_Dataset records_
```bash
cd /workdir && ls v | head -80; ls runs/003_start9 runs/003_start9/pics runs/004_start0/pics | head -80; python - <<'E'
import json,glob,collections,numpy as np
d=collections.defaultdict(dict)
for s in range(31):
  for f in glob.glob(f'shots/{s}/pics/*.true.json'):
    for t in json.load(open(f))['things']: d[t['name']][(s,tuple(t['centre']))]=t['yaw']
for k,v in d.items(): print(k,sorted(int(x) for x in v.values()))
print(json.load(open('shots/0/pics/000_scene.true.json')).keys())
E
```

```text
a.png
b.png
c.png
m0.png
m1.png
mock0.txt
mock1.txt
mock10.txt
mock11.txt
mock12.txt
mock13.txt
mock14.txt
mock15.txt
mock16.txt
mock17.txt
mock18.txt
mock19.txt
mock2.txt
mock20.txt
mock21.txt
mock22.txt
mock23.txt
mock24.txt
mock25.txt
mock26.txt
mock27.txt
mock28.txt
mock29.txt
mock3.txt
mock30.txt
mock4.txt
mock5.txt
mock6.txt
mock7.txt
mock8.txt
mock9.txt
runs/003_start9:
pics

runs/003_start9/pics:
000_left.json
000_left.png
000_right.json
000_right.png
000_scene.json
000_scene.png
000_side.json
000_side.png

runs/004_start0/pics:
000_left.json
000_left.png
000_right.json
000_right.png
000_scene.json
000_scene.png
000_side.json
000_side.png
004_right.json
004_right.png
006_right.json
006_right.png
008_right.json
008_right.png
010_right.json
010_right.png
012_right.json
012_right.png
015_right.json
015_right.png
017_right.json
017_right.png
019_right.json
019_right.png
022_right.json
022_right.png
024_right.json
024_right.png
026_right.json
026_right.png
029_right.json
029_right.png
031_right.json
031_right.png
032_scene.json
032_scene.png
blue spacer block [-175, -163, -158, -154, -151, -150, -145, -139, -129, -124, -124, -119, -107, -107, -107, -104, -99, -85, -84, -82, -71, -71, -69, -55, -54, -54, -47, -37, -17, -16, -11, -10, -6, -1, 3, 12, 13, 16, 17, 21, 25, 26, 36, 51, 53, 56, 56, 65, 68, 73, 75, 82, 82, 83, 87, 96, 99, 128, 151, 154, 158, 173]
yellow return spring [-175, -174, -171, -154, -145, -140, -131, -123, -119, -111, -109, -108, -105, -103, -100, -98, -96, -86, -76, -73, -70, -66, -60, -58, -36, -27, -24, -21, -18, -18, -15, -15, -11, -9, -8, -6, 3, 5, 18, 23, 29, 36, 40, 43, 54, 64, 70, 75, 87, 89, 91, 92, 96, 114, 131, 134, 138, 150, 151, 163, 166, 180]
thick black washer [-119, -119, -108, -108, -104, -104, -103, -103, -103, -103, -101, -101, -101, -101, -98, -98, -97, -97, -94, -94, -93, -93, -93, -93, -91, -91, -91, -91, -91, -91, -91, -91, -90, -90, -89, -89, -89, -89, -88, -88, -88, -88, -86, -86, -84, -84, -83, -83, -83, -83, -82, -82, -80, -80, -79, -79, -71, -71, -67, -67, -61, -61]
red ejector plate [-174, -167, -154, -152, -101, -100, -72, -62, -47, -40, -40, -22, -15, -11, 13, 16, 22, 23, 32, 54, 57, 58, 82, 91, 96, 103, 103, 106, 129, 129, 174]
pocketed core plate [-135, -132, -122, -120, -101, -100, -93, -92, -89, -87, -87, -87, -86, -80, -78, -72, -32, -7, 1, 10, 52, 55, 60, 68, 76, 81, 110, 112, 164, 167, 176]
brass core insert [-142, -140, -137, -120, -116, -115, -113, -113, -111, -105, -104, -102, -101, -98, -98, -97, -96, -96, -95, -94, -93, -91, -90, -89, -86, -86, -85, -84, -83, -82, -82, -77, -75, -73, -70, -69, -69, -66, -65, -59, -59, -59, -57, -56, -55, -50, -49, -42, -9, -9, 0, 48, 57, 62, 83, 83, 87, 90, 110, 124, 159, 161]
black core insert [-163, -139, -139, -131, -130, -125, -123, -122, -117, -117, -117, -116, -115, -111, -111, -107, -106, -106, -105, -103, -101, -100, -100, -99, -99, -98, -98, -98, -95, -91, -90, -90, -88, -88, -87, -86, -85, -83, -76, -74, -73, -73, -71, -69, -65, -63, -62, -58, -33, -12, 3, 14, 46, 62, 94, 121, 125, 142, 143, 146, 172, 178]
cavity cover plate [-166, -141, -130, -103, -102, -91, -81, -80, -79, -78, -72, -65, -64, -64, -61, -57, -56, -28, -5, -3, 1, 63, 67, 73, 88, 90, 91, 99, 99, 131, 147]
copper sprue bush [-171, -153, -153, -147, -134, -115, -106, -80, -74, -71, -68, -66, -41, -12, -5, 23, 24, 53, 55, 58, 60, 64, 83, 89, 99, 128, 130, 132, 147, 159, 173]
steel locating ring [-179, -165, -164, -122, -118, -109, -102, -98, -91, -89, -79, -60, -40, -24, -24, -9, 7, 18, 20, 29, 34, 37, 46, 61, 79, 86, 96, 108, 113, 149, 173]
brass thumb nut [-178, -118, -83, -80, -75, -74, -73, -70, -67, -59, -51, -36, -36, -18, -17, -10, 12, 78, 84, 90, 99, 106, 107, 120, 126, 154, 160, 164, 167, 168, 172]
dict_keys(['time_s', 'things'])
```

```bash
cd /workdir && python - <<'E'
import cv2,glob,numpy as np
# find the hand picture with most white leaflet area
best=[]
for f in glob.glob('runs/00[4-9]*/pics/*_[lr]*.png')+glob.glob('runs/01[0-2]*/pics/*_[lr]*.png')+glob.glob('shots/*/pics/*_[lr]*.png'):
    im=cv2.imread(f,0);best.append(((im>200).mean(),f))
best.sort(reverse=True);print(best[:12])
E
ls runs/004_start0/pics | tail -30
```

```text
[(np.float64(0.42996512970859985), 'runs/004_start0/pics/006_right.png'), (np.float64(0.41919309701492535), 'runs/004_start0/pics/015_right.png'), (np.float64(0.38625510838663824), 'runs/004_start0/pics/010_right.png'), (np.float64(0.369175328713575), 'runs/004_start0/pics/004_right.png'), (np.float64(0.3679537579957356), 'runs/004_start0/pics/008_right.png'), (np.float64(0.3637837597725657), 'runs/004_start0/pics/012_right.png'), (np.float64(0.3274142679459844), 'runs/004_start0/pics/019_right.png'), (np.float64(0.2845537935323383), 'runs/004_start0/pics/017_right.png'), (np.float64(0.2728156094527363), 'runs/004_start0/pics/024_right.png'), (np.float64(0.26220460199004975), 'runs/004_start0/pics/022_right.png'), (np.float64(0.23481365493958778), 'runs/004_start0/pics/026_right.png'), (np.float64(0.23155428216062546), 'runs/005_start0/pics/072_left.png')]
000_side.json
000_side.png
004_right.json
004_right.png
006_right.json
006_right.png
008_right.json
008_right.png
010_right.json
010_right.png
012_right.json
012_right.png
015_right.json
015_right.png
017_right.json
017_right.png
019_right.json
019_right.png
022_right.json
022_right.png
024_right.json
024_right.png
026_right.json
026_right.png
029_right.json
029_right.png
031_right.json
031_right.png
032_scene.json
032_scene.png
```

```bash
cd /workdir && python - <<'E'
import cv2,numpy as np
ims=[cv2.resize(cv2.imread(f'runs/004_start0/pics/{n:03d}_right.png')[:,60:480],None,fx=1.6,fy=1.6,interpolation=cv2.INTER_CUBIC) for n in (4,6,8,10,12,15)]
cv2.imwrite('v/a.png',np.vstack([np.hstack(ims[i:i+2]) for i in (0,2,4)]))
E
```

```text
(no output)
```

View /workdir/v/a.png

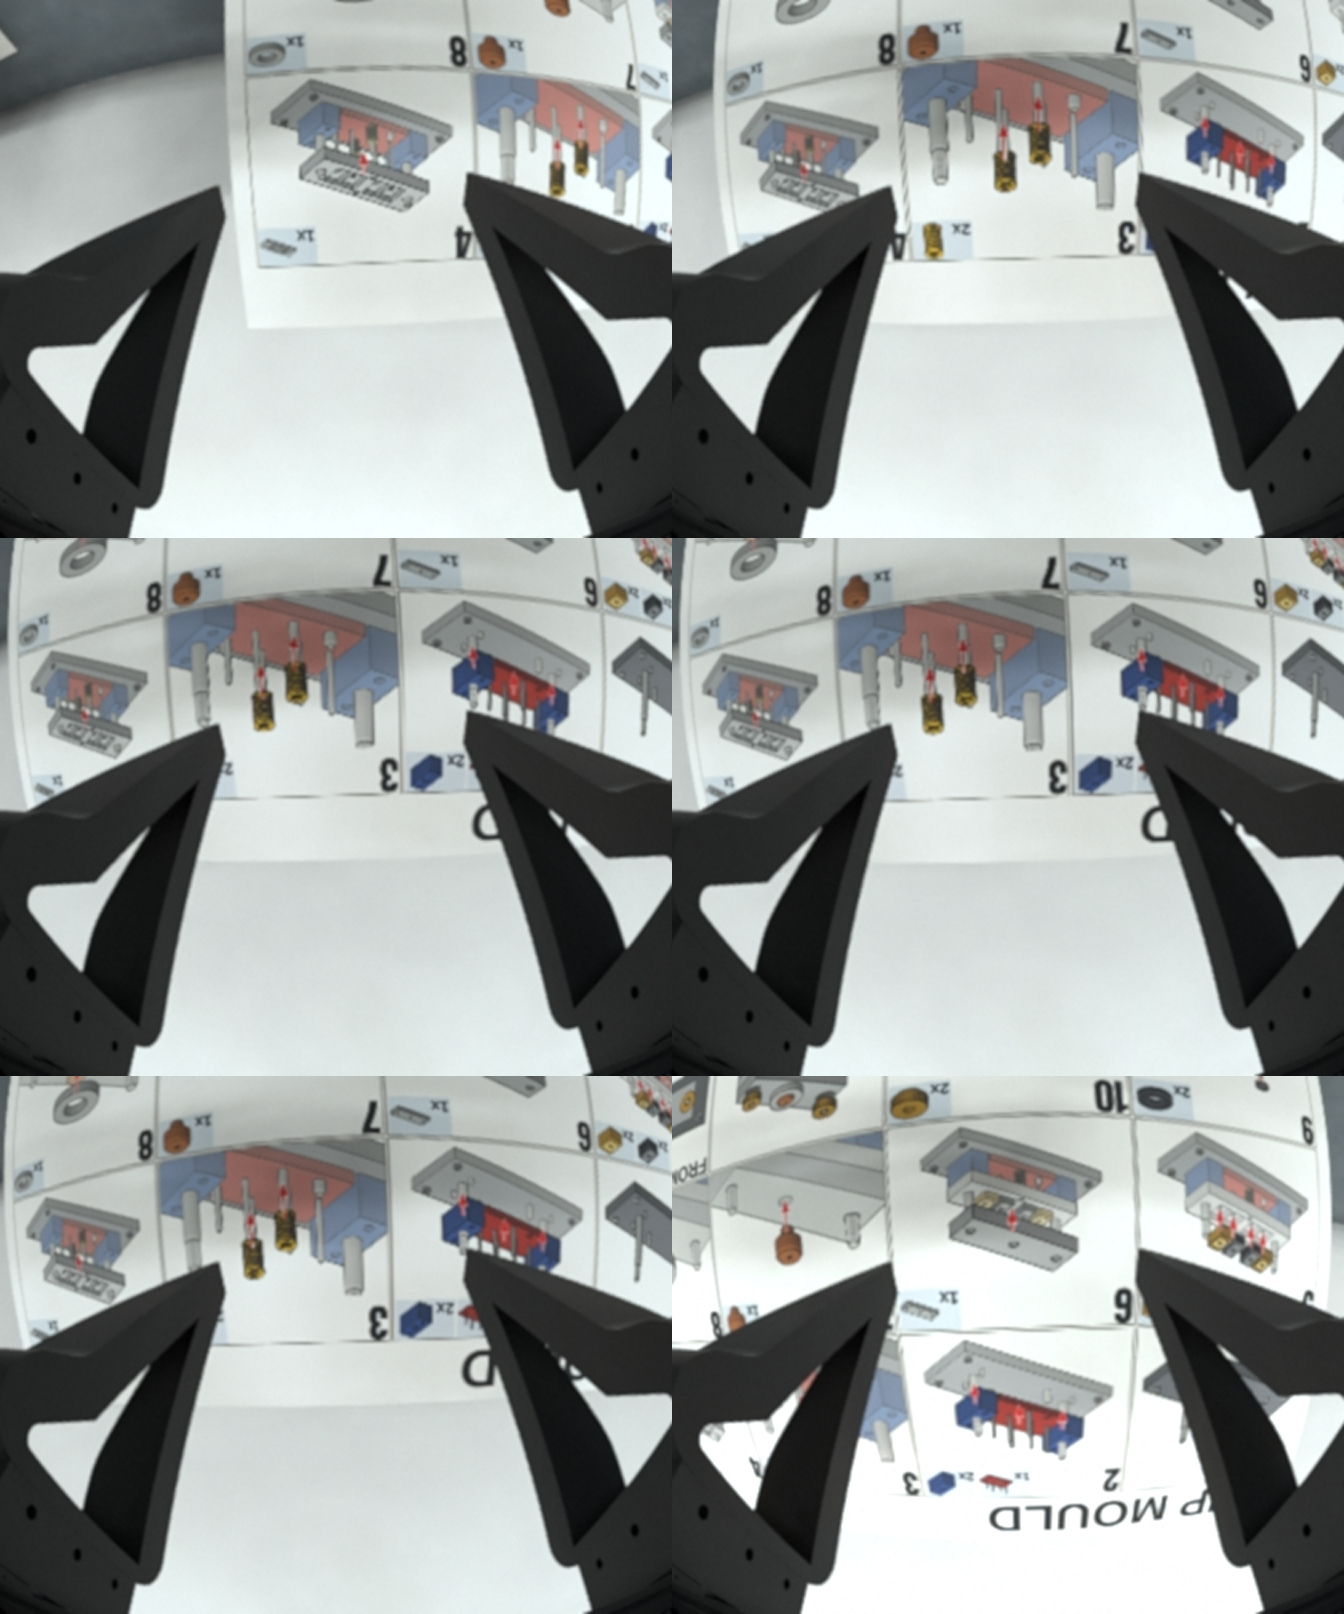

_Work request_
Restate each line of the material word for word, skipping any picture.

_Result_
```bash
cd /workdir && ls v | head -80; ls runs/003_start9 runs/003_start9/pics runs/004_start0/pics | head -80; python - <<'E'
import json,glob,collections,numpy as np
d=collections.defaultdict(dict)
for s in range(31):
  for f in glob.glob(f'shots/{s}/pics/*.true.json'):
    for t in json.load(open(f))['things']: d[t['name']][(s,tuple(t['centre']))]=t['yaw']
for k,v in d.items(): print(k,sorted(int(x) for x in v.values()))
print(json.load(open('shots/0/pics/000_scene.true.json')).keys())
E
```

```text
a.png
b.png
c.png
m0.png
m1.png
mock0.txt
mock1.txt
mock10.txt
mock11.txt
mock12.txt
mock13.txt
mock14.txt
mock15.txt
mock16.txt
mock17.txt
mock18.txt
mock19.txt
mock2.txt
mock20.txt
mock21.txt
mock22.txt
mock23.txt
mock24.txt
mock25.txt
mock26.txt
mock27.txt
mock28.txt
mock29.txt
mock3.txt
mock30.txt
mock4.txt
mock5.txt
mock6.txt
mock7.txt
mock8.txt
mock9.txt
runs/003_start9:
pics

runs/003_start9/pics:
000_left.json
000_left.png
000_right.json
000_right.png
000_scene.json
000_scene.png
000_side.json
000_side.png

runs/004_start0/pics:
000_left.json
000_left.png
000_right.json
000_right.png
000_scene.json
000_scene.png
000_side.json
000_side.png
004_right.json
004_right.png
006_right.json
006_right.png
008_right.json
008_right.png
010_right.json
010_right.png
012_right.json
012_right.png
015_right.json
015_right.png
017_right.json
017_right.png
019_right.json
019_right.png
022_right.json
022_right.png
024_right.json
024_right.png
026_right.json
026_right.png
029_right.json
029_right.png
031_right.json
031_right.png
032_scene.json
032_scene.png
blue spacer block [-175, -163, -158, -154, -151, -150, -145, -139, -129, -124, -124, -119, -107, -107, -107, -104, -99, -85, -84, -82, -71, -71, -69, -55, -54, -54, -47, -37, -17, -16, -11, -10, -6, -1, 3, 12, 13, 16, 17, 21, 25, 26, 36, 51, 53, 56, 56, 65, 68, 73, 75, 82, 82, 83, 87, 96, 99, 128, 151, 154, 158, 173]
yellow return spring [-175, -174, -171, -154, -145, -140, -131, -123, -119, -111, -109, -108, -105, -103, -100, -98, -96, -86, -76, -73, -70, -66, -60, -58, -36, -27, -24, -21, -18, -18, -15, -15, -11, -9, -8, -6, 3, 5, 18, 23, 29, 36, 40, 43, 54, 64, 70, 75, 87, 89, 91, 92, 96, 114, 131, 134, 138, 150, 151, 163, 166, 180]
thick black washer [-119, -119, -108, -108, -104, -104, -103, -103, -103, -103, -101, -101, -101, -101, -98, -98, -97, -97, -94, -94, -93, -93, -93, -93, -91, -91, -91, -91, -91, -91, -91, -91, -90, -90, -89, -89, -89, -89, -88, -88, -88, -88, -86, -86, -84, -84, -83, -83, -83, -83, -82, -82, -80, -80, -79, -79, -71, -71, -67, -67, -61, -61]
red ejector plate [-174, -167, -154, -152, -101, -100, -72, -62, -47, -40, -40, -22, -15, -11, 13, 16, 22, 23, 32, 54, 57, 58, 82, 91, 96, 103, 103, 106, 129, 129, 174]
pocketed core plate [-135, -132, -122, -120, -101, -100, -93, -92, -89, -87, -87, -87, -86, -80, -78, -72, -32, -7, 1, 10, 52, 55, 60, 68, 76, 81, 110, 112, 164, 167, 176]
brass core insert [-142, -140, -137, -120, -116, -115, -113, -113, -111, -105, -104, -102, -101, -98, -98, -97, -96, -96, -95, -94, -93, -91, -90, -89, -86, -86, -85, -84, -83, -82, -82, -77, -75, -73, -70, -69, -69, -66, -65, -59, -59, -59, -57, -56, -55, -50, -49, -42, -9, -9, 0, 48, 57, 62, 83, 83, 87, 90, 110, 124, 159, 161]
black core insert [-163, -139, -139, -131, -130, -125, -123, -122, -117, -117, -117, -116, -115, -111, -111, -107, -106, -106, -105, -103, -101, -100, -100, -99, -99, -98, -98, -98, -95, -91, -90, -90, -88, -88, -87, -86, -85, -83, -76, -74, -73, -73, -71, -69, -65, -63, -62, -58, -33, -12, 3, 14, 46, 62, 94, 121, 125, 142, 143, 146, 172, 178]
cavity cover plate [-166, -141, -130, -103, -102, -91, -81, -80, -79, -78, -72, -65, -64, -64, -61, -57, -56, -28, -5, -3, 1, 63, 67, 73, 88, 90, 91, 99, 99, 131, 147]
copper sprue bush [-171, -153, -153, -147, -134, -115, -106, -80, -74, -71, -68, -66, -41, -12, -5, 23, 24, 53, 55, 58, 60, 64, 83, 89, 99, 128, 130, 132, 147, 159, 173]
steel locating ring [-179, -165, -164, -122, -118, -109, -102, -98, -91, -89, -79, -60, -40, -24, -24, -9, 7, 18, 20, 29, 34, 37, 46, 61, 79, 86, 96, 108, 113, 149, 173]
brass thumb nut [-178, -118, -83, -80, -75, -74, -73, -70, -67, -59, -51, -36, -36, -18, -17, -10, 12, 78, 84, 90, 99, 106, 107, 120, 126, 154, 160, 164, 167, 168, 172]
dict_keys(['time_s', 'things'])
```

```bash
cd /workdir && python - <<'E'
import cv2,glob,numpy as np
# find the hand picture with most white leaflet area
best=[]
for f in glob.glob('runs/00[4-9]*/pics/*_[lr]*.png')+glob.glob('runs/01[0-2]*/pics/*_[lr]*.png')+glob.glob('shots/*/pics/*_[lr]*.png'):
    im=cv2.imread(f,0);best.append(((im>200).mean(),f))
best.sort(reverse=True);print(best[:12])
E
ls runs/004_start0/pics | tail -30
```

```text
[(np.float64(0.42996512970859985), 'runs/004_start0/pics/006_right.png'), (np.float64(0.41919309701492535), 'runs/004_start0/pics/015_right.png'), (np.float64(0.38625510838663824), 'runs/004_start0/pics/010_right.png'), (np.float64(0.369175328713575), 'runs/004_start0/pics/004_right.png'), (np.float64(0.3679537579957356), 'runs/004_start0/pics/008_right.png'), (np.float64(0.3637837597725657), 'runs/004_start0/pics/012_right.png'), (np.float64(0.3274142679459844), 'runs/004_start0/pics/019_right.png'), (np.float64(0.2845537935323383), 'runs/004_start0/pics/017_right.png'), (np.float64(0.2728156094527363), 'runs/004_start0/pics/024_right.png'), (np.float64(0.26220460199004975), 'runs/004_start0/pics/022_right.png'), (np.float64(0.23481365493958778), 'runs/004_start0/pics/026_right.png'), (np.float64(0.23155428216062546), 'runs/005_start0/pics/072_left.png')]
000_side.json
000_side.png
004_right.json
004_right.png
006_right.json
006_right.png
008_right.json
008_right.png
010_right.json
010_right.png
012_right.json
012_right.png
015_right.json
015_right.png
017_right.json
017_right.png
019_right.json
019_right.png
022_right.json
022_right.png
024_right.json
024_right.png
026_right.json
026_right.png
029_right.json
029_right.png
031_right.json
031_right.png
032_scene.json
032_scene.png
```

```bash
cd /workdir && python - <<'E'
import cv2,numpy as np
ims=[cv2.resize(cv2.imread(f'runs/004_start0/pics/{n:03d}_right.png')[:,60:480],None,fx=1.6,fy=1.6,interpolation=cv2.INTER_CUBIC) for n in (4,6,8,10,12,15)]
cv2.imwrite('v/a.png',np.vstack([np.hstack(ims[i:i+2]) for i in (0,2,4)]))
E
```

```text
(no output)
```

View /workdir/v/a.png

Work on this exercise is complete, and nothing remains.